Dunne's increasing paranoia and unstable behaviour eventually led to his own gang members turning against him. Due to the increased Garda attention brought on by Dunne's repeated murders, Gardaí believe crime boss Christy Kinahan, who supplied Dunne's gang with drugs, conspired with Dunne's former mentor Eamon Kelly to have him killed. Together with some of Dunne's closest associates they are suspected of organising his murder and of hiring a gang of young criminals from the north inner city to actually carry out the hit.

Thirty-four-year-old Dunne was murdered as he attended a friend's birthday party at a pub in Cabra on 23 April 2010. A hit team of four men arrived in a car, and one of them waved his gun around, warning smokers outside the pub to disperse. He then guarded the front door. Two masked gunmen entered and began shooting at Dunne several times. He unsuccessfully attempted to use a lounge boy as a human shield before the first gunman shot Dunne twice in the chest & once in the head, with the second gunman also performing the "Mozambique drill" on him as he lay on the ground. The gunmen escaped in a waiting car. His bodyguard and a number of close associates were present, though none made any attempt to prevent the murder, as was his seventeen-year-old daughter.

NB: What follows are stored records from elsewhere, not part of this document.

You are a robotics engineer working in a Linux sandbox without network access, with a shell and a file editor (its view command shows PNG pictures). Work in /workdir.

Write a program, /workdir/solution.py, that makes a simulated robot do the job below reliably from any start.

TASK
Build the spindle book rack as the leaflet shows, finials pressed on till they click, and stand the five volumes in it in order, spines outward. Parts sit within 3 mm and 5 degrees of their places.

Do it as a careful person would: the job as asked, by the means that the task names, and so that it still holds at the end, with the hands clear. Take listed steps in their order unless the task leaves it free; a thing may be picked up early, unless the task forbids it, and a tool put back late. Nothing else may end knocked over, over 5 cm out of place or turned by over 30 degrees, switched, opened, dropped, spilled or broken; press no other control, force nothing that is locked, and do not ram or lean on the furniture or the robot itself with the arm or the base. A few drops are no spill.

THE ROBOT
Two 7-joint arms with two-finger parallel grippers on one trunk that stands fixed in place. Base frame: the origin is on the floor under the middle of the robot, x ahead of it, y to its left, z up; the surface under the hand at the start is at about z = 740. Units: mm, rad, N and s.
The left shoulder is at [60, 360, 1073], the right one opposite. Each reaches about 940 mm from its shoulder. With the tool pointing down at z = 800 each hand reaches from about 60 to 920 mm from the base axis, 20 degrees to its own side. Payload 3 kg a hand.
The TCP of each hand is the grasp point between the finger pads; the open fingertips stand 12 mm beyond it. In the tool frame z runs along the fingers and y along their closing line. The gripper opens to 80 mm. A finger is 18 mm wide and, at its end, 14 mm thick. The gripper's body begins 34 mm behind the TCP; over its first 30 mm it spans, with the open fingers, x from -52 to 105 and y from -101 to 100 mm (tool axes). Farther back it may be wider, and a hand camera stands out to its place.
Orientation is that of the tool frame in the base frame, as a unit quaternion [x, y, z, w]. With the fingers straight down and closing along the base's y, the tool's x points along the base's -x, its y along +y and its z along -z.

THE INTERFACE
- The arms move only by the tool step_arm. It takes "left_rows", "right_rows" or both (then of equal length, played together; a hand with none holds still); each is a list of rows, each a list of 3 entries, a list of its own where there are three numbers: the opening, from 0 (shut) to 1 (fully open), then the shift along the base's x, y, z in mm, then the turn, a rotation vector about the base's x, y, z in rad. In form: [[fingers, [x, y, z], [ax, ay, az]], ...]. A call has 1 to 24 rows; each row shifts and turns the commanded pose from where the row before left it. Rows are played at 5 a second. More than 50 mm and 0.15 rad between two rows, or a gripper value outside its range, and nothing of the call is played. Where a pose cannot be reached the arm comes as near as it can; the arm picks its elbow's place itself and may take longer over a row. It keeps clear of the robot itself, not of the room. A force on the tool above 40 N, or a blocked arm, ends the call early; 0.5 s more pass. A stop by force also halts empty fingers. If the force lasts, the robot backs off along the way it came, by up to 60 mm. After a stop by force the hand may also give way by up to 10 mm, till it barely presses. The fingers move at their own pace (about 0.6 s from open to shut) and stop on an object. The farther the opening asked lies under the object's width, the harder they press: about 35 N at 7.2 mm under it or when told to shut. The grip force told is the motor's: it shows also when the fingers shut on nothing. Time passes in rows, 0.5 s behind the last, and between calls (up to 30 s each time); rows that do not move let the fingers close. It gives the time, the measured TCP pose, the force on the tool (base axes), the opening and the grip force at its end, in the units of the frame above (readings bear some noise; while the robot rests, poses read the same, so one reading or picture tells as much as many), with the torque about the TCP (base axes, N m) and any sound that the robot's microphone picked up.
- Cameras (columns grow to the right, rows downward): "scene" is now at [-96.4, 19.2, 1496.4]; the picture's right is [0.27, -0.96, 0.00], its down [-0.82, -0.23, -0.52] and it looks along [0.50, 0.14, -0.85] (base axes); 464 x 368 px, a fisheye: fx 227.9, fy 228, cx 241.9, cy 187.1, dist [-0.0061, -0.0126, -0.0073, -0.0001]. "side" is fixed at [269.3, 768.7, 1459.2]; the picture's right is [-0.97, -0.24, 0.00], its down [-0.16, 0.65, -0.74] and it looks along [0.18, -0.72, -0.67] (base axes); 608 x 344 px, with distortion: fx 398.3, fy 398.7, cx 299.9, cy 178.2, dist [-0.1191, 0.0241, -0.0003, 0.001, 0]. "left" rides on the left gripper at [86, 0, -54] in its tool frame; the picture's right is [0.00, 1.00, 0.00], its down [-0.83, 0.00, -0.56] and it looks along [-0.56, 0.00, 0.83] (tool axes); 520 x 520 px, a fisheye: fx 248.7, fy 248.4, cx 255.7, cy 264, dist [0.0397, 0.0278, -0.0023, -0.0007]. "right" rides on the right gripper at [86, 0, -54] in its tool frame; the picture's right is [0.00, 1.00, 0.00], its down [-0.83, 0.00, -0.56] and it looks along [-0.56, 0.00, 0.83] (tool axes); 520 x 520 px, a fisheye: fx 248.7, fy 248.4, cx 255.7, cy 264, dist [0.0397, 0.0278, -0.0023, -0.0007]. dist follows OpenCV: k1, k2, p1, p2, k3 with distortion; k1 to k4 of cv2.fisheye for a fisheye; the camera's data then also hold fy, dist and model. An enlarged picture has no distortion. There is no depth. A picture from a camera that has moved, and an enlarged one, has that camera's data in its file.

Dunne's death was widely celebrated; the mother of plumber Anthony Campbell, who was murdered during the assassination of Martin Hyland that Dunne organised, said he was now "drinking with the devil", while Cormac Byrne of the Irish Independent described him as a "vicious and nasty paranoid coke-fuelled mess". Senior Gardaí reported he was the "worst we've ever seen in terms of body counts". No one has been ever been convicted for Dunne's murder; speaking to the Irish Times, a Garda source reported that "the list of suspects [would] be very very long". Dunne had already organised his own funeral in 2009, and had picked out a grave in Dardistown Cemetery. He is buried head-to-head with Paddy Doyle, a former gangland criminal who was ambushed and killed in Spain in 2007; the pair had known each other since childhood.

In 2020, the High Court ruled that insurance company Irish Life did not have to pay out on an insurance policy taken out by Dunne. Legal action had been taken against Irish Life by Dunne's ex-partner Georgina Saunders, but the court found that Dunne's heavy cocaine usage had not been disclosed to the company.